Concordia College seeks investor to avoid closure
SELMA, AL (WSFA) - Rumors have been swirling for some time now regarding the closing of Concordia College Alabama in Selma. After talking to college officials we now know if something doesn't change soon, it will be the reality.
Concordia College gave Dr. Glenn King Jr. more than just a degree.
"This institution has built me in to the man I am today. It has impacted my professional career, my personal career as well as my spiritual walk," said King.
As the Dean of Business and Computer Information System at his alma mater, he is committed to teaching the next generation.
"We are shaping and molding other young students to be positive and productive citizens throughout the world," said King.
Now because of financial hardships this institution is facing the the reality that its future is in jeopardy.
"This has been a reality for the college for a couple of year now, so this is not something that just occurred," said Dr. James Lyons.
Lyons is the Interim Transition Officer and says before he stepped into this role eight months ago, Concordia was actively searching for an investor to partner with.

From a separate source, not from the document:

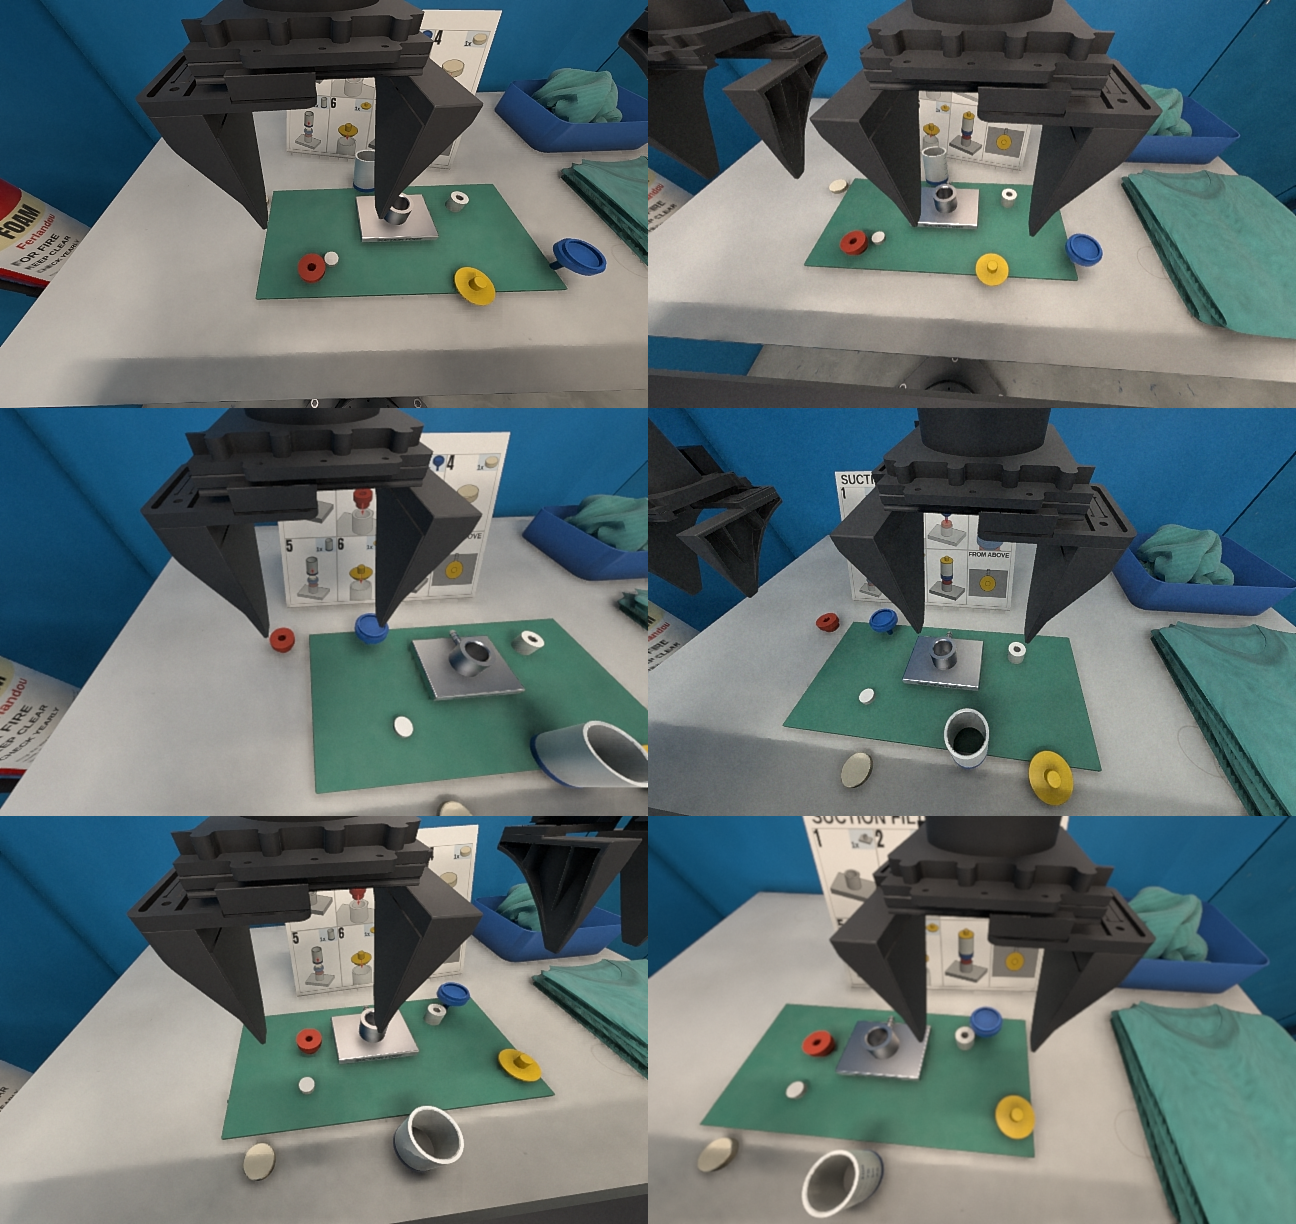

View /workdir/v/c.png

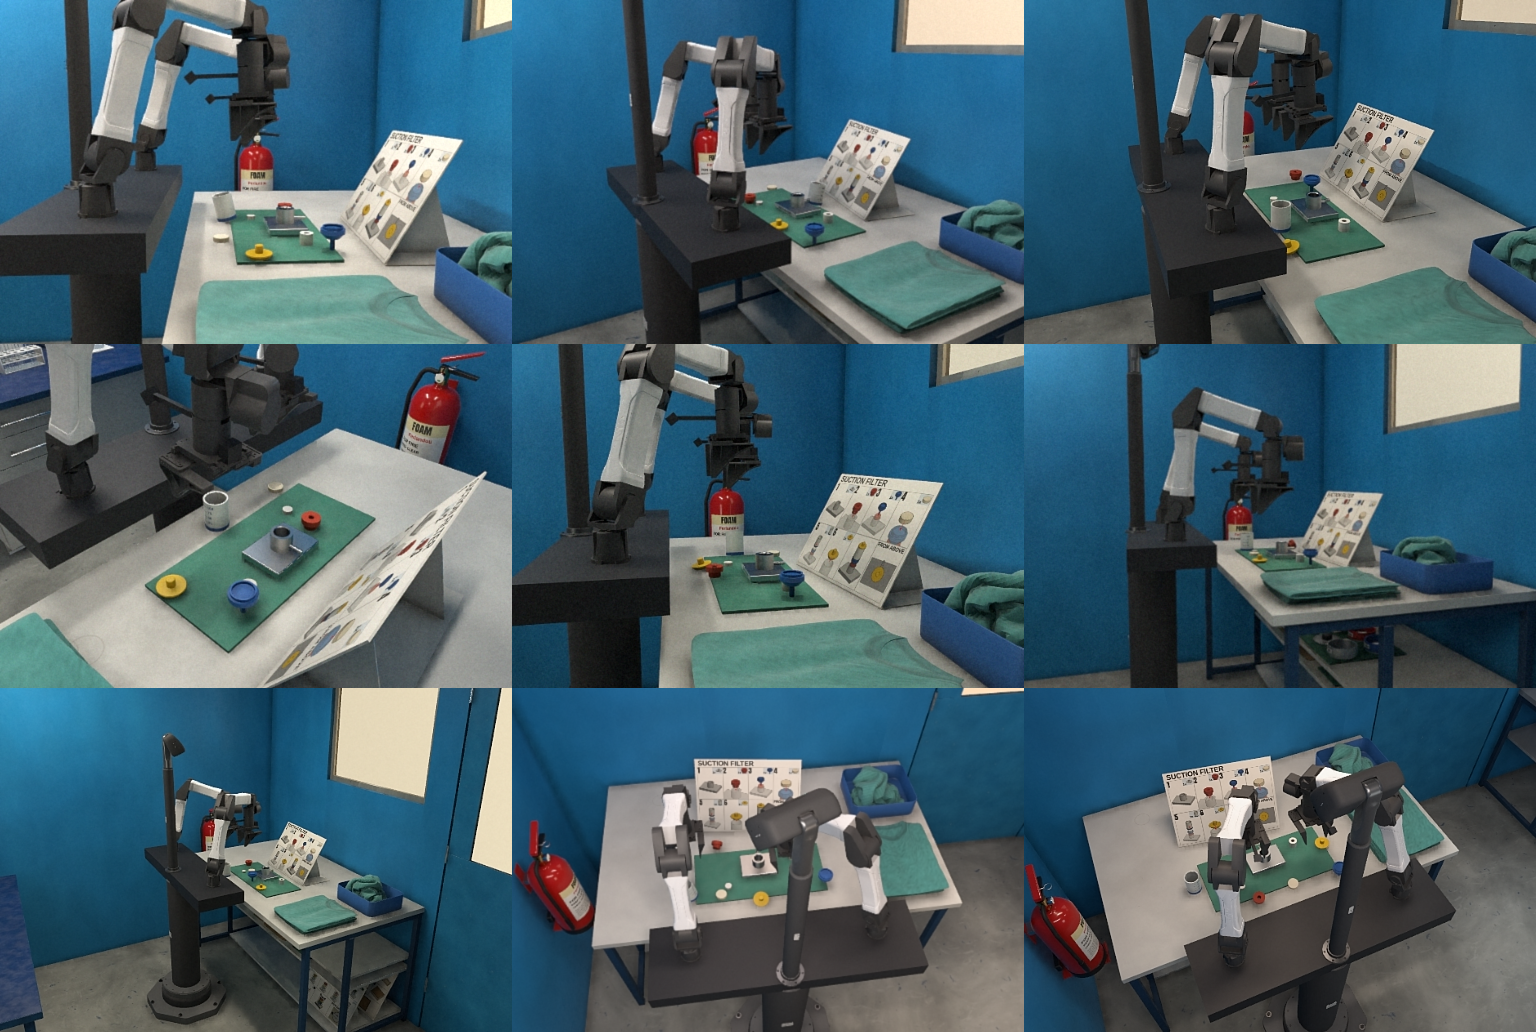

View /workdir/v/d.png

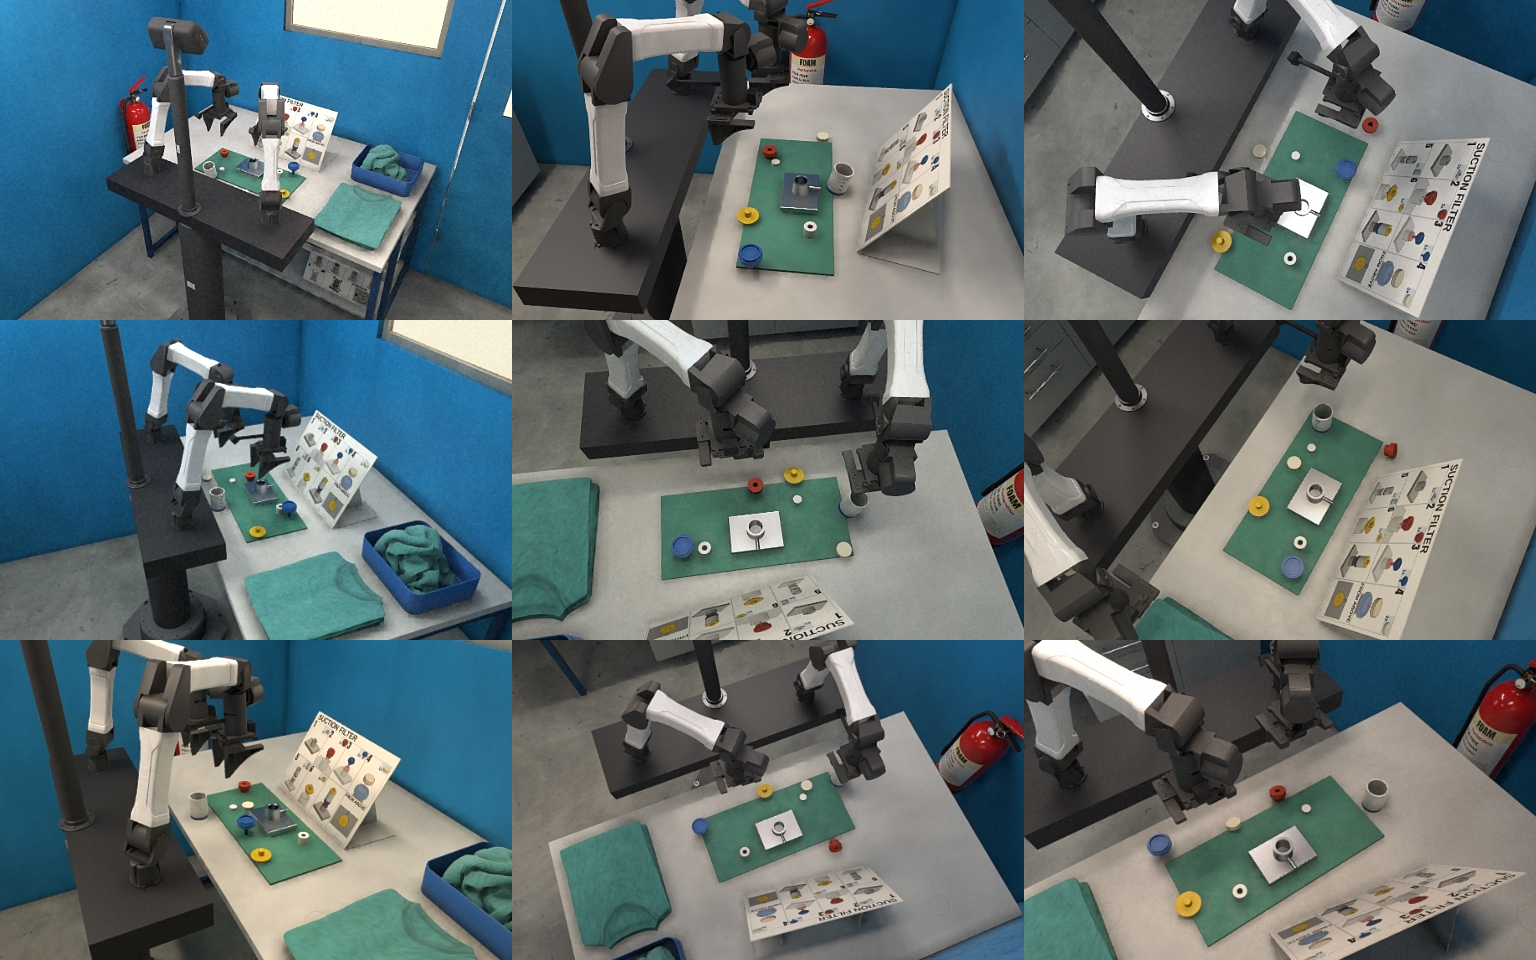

"The board has been attempting to identify an investor partner, someone who can come to the table with a very large sum of money. That would allow us to pay off the mortgage and other debt, and restructure the institution. Not just to survive but to thrive," said Lyons.
Unfortunately, now they are down to the wire. It they can't strike a deal soon there will only be one option left.
"If we are unable to identify that investor partner then we would close at the end of the current semester. That decision has to be made fairly soon. We have an obligation to our students to work with them and try to help them transfer to other institutions, get their financial aid in order, and their student records in order. We also want to help our faculty and staff who may have other job opportunities and try to support them in terms of letter of reference." said Lyons.
Although uncertainty looms, those who see Concordia's value to the community is not giving up.
"Students, our faculty, and staff have been true loyalists," said Lyons.
"I do believe God is going to answer our prayers and we will stay open. I am looking forward to being here in the fall semester," said King.
Concordia College was established in 1922. Currently around 400 students are enrolled and they have a little fewer than 100 employees.